2. A high load bearing tension resistant energy dissipating seismic isolation device as claimed in claim 1 wherein the upper connection plate (1) and the lower connection plate (5) are made of high strength steel, aluminum alloy or memory alloy.

3. A high load bearing tension resistant energy dissipating seismic isolation device as claimed in claim 1 wherein the material of the U-shaped brace (2) is mild steel, aluminum alloy or memory alloy.

4. The high-bearing-capacity tension-resistant energy-dissipation seismic isolation device as claimed in claim 1, wherein the spherical sliding block (3) and the lower sliding groove (4) are made of high-strength steel, aluminum alloy or memory alloy.

5. A high load bearing tension resistant energy dissipating seismic isolation device as claimed in claim 1 wherein the material of the tension resistant shear connector (6) is high strength steel, aluminum alloy or memory alloy.

6. The high-bearing-capacity tension-resistant energy-consumption shock isolation device as claimed in claim 1, wherein the curvature radius of the spherical sliding block (3) is 0.1-1 m, and the ratio of the spherical curvature radius of the lower sliding groove (4) to the spherical curvature radius of the spherical sliding block (3) is 1: 1-10: 1.

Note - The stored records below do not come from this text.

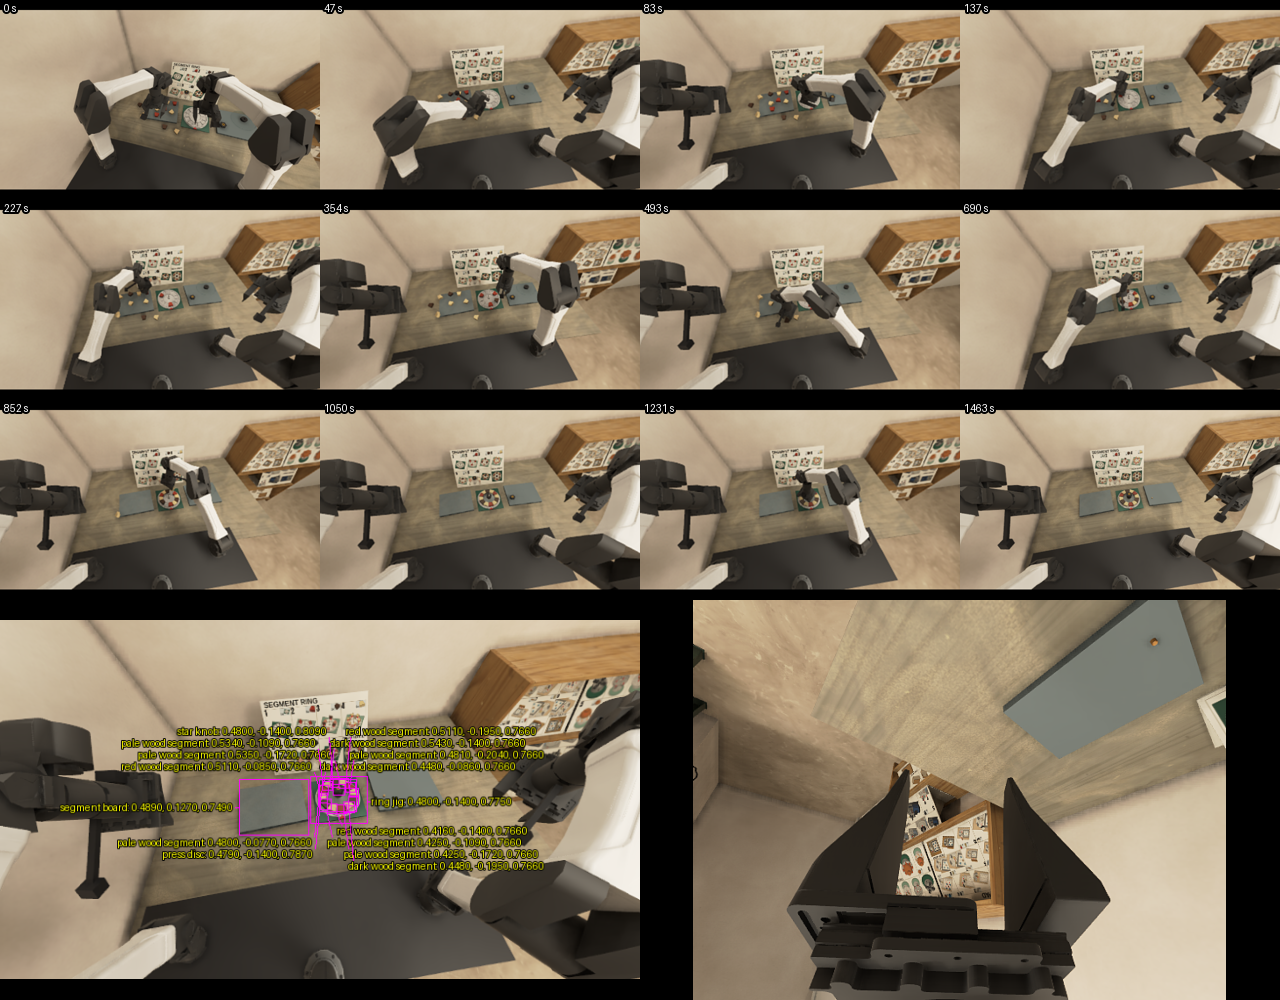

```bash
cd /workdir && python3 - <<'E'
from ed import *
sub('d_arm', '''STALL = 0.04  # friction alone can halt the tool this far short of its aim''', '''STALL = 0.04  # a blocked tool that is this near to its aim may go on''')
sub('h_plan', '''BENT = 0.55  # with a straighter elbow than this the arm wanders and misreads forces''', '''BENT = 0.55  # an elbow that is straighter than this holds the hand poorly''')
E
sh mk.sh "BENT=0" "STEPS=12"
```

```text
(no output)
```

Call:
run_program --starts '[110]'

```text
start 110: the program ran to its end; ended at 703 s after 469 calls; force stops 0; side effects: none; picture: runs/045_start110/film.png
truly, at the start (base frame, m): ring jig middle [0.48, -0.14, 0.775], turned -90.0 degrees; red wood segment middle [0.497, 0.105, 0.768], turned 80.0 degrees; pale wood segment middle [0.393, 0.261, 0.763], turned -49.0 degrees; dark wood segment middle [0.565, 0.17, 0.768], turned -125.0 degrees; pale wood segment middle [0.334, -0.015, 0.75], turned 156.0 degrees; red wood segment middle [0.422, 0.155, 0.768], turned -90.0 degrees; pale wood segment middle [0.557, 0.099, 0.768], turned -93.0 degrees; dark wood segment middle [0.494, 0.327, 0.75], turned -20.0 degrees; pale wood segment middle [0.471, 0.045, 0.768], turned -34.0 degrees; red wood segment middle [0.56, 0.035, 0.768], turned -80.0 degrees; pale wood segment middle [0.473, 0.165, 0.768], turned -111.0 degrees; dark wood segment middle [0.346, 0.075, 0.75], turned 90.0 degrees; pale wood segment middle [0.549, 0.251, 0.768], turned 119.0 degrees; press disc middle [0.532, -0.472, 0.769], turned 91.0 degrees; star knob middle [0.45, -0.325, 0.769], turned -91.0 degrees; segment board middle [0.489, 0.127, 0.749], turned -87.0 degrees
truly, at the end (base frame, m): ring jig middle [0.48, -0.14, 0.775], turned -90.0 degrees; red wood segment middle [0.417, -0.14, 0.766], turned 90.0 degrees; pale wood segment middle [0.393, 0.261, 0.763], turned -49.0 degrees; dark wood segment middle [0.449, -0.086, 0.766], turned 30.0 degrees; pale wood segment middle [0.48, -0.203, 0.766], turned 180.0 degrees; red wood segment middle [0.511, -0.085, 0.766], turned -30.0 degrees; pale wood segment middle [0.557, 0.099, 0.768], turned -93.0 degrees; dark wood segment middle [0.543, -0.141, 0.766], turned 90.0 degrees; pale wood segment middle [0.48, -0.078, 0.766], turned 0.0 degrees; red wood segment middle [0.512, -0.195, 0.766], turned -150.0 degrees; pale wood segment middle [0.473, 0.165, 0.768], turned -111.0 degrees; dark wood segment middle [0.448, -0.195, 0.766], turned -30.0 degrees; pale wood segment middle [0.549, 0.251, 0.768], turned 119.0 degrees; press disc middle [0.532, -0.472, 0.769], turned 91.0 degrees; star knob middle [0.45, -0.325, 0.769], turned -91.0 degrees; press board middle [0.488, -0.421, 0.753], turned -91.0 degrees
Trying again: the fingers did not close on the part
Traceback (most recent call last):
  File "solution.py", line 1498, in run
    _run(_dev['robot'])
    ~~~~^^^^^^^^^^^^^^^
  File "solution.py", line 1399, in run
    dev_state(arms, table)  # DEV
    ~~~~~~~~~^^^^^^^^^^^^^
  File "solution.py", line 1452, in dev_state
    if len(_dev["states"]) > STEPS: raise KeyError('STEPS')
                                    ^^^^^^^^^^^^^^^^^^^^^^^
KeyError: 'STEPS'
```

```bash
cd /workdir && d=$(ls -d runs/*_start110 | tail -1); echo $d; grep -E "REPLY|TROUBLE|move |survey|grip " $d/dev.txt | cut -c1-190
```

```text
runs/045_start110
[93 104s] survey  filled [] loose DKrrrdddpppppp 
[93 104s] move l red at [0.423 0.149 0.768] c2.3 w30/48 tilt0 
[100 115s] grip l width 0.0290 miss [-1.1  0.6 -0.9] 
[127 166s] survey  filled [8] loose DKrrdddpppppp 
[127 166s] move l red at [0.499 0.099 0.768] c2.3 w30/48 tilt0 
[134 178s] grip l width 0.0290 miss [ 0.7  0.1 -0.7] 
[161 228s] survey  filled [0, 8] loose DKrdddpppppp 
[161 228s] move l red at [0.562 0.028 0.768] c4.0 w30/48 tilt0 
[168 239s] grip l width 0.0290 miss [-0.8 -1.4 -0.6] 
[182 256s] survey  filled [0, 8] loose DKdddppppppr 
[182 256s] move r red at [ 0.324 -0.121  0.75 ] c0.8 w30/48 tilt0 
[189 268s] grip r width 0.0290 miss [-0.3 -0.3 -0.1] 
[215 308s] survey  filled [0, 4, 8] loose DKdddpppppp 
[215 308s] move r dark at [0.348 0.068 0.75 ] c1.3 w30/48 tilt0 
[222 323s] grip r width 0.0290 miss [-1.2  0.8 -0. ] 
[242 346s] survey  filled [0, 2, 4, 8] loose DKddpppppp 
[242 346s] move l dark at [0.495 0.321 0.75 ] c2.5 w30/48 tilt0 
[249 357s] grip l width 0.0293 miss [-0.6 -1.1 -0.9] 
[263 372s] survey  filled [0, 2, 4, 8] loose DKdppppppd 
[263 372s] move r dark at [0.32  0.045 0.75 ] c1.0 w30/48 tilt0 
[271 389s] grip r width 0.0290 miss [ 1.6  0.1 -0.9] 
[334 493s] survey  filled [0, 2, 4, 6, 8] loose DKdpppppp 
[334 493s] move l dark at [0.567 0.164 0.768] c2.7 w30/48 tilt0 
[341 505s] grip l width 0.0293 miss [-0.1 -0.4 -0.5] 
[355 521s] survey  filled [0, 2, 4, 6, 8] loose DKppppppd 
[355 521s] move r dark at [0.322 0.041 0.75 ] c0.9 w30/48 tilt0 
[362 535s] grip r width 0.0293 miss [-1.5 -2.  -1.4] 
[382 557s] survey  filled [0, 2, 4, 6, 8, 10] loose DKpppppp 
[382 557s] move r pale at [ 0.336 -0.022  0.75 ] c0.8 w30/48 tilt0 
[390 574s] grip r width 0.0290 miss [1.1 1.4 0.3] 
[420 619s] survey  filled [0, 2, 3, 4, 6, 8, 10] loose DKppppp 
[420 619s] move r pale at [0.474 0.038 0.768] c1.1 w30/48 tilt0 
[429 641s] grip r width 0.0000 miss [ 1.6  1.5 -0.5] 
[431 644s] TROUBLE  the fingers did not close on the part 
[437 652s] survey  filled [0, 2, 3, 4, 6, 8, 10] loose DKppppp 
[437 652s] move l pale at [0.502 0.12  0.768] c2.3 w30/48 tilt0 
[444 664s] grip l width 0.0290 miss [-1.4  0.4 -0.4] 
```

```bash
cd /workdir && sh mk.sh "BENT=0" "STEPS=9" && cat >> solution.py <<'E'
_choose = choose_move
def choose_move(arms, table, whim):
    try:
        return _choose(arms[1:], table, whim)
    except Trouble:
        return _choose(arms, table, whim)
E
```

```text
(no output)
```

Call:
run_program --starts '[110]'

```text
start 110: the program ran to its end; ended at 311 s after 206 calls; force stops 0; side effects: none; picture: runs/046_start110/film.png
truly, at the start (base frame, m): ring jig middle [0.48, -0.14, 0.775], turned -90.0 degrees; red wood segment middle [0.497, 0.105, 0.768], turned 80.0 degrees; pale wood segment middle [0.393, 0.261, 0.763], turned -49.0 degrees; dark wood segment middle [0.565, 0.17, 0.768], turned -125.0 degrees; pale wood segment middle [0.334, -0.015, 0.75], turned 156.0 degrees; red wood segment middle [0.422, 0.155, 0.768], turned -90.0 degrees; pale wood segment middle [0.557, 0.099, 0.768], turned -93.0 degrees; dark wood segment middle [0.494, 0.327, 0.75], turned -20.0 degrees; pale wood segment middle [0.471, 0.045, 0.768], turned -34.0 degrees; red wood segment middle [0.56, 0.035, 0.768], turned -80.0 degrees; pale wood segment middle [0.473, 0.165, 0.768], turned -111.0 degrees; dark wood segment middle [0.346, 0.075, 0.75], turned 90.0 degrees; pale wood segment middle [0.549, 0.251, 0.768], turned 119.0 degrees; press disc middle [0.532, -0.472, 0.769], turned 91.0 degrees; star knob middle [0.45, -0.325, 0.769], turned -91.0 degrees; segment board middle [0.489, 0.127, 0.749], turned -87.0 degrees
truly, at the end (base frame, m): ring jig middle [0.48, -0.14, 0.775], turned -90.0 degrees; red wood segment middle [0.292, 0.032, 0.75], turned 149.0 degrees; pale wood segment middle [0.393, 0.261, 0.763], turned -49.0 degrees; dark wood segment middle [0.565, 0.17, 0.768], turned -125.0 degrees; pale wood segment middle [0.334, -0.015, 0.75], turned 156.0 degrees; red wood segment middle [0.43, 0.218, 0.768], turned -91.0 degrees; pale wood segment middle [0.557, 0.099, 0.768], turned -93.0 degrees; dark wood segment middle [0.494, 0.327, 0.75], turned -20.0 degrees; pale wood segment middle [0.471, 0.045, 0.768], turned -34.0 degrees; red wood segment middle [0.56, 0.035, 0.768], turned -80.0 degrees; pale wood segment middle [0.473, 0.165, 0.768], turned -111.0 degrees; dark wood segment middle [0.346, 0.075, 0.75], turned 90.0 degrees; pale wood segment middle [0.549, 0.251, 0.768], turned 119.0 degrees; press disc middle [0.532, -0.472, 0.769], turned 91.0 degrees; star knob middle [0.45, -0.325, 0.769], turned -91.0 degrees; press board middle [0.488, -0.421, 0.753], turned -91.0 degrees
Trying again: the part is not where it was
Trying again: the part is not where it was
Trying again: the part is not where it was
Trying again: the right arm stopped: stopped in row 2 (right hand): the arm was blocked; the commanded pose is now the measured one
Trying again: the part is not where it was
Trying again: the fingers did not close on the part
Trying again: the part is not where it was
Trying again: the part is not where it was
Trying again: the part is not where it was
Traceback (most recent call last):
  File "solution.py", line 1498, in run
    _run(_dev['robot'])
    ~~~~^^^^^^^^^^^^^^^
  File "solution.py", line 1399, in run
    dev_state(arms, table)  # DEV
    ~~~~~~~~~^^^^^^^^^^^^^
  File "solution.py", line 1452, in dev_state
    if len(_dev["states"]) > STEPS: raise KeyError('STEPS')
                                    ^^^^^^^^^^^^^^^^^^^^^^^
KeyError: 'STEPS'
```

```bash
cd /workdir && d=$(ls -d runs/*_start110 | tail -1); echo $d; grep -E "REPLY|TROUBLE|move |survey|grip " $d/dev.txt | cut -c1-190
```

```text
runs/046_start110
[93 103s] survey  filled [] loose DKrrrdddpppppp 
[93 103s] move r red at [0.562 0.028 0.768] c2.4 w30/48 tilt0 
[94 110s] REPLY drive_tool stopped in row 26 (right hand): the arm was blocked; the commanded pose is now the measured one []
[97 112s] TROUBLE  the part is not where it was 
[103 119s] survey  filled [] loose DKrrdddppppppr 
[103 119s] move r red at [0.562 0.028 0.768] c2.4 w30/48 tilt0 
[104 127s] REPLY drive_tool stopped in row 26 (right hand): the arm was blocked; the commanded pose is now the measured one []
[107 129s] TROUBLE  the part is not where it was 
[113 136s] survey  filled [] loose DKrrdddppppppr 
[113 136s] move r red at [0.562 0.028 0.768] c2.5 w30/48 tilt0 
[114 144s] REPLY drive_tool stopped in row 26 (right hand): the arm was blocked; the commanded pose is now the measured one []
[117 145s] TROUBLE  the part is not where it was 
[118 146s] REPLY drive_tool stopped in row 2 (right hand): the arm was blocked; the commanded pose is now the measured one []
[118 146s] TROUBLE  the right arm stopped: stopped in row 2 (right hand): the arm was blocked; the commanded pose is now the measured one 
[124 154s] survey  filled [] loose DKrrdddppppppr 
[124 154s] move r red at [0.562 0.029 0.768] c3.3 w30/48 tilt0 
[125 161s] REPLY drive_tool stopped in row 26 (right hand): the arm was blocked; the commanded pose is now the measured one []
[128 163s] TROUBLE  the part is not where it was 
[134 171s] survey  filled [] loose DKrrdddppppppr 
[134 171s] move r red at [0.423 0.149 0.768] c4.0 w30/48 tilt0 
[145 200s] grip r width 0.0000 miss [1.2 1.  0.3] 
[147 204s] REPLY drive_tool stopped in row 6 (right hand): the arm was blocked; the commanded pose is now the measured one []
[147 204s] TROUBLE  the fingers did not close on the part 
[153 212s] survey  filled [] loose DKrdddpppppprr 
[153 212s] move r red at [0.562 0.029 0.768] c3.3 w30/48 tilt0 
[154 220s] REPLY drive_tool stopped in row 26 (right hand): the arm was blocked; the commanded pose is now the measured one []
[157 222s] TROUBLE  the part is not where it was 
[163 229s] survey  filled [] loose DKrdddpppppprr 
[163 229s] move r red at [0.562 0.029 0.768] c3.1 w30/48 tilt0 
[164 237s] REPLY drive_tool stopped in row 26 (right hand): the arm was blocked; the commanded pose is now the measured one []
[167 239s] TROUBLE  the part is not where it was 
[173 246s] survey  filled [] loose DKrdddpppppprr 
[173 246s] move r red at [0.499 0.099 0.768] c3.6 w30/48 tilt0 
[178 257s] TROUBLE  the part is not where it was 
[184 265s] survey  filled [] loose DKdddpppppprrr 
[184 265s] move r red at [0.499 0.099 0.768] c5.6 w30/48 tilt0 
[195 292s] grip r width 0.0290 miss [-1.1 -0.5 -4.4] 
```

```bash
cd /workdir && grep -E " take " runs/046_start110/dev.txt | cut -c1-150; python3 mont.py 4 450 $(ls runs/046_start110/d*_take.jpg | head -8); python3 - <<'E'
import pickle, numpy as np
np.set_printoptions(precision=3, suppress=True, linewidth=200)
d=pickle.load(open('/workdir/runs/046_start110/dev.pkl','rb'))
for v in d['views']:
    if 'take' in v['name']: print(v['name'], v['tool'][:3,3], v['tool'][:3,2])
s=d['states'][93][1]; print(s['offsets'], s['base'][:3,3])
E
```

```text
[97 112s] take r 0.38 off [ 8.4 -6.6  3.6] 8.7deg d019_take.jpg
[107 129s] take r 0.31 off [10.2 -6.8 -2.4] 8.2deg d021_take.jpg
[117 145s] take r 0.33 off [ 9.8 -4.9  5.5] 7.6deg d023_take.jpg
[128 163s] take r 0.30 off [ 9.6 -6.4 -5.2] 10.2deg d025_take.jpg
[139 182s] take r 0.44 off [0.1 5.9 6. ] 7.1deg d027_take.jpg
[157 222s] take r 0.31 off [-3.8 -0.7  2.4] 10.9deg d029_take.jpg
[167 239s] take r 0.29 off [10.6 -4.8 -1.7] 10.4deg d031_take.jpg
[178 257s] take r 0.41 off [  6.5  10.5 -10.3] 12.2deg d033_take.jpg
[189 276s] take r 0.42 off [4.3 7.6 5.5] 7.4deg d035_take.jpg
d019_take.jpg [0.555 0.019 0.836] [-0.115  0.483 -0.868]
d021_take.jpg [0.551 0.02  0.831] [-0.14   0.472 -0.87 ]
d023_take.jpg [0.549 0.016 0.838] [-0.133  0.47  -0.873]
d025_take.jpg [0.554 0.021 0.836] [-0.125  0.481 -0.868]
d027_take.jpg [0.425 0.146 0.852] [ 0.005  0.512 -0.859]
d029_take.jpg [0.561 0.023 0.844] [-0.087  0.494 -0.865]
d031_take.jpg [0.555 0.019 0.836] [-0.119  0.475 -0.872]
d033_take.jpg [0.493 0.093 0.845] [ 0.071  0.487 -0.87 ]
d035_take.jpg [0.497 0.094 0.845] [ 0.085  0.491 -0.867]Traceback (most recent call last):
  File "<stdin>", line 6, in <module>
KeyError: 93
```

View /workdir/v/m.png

7. A high load bearing tension resistant energy dissipating seismic isolation device as claimed in any one of claims 1 to 6 wherein the lower sliding groove (4) is a groove integrally formed on the surface of the lower connecting plate (5).

8. A high bearing capacity tension resistant energy dissipation seismic isolation device as claimed in any one of claims 1 to 6, wherein the spherical sliding block (3) is integrally formed with the upper connecting plate (1).

9. The high-bearing-capacity tension-resistant energy-dissipation seismic isolation device as claimed in claim 1, wherein the materials and the sizes of the upper connecting plate (1), the U-shaped support (2), the spherical sliding block (3), the lower sliding groove (4) and the lower connecting plate (5) are determined according to the following constraint conditions:

G_y≥G₀

G_y＝G_y1+G_y2

G_y1≤f_y·A_y

G_y2＝K_y2·μ_y

wherein,

G_ythe vertical bearing capacity of the high-bearing capacity tensile energy consumption shock isolation device is shown;

G₀the load of the bottom of the civil structure system;

G_y1the vertical bearing capacity of the spherical sliding block (3) and the lower sliding groove (4) is obtained;

G_y2the vertical bearing capacity of the U-shaped support (2);

f_ythe design value of the compressive strength of the spherical sliding block (3) and the lower sliding groove (4) is obtained;

A_ybetween the spherical sliding block (3) and the lower sliding groove (4)The contact area of (a);

K_y2the vertical rigidity of the U-shaped support (2);

μ_yis the vertical deformation of the U-shaped support (2).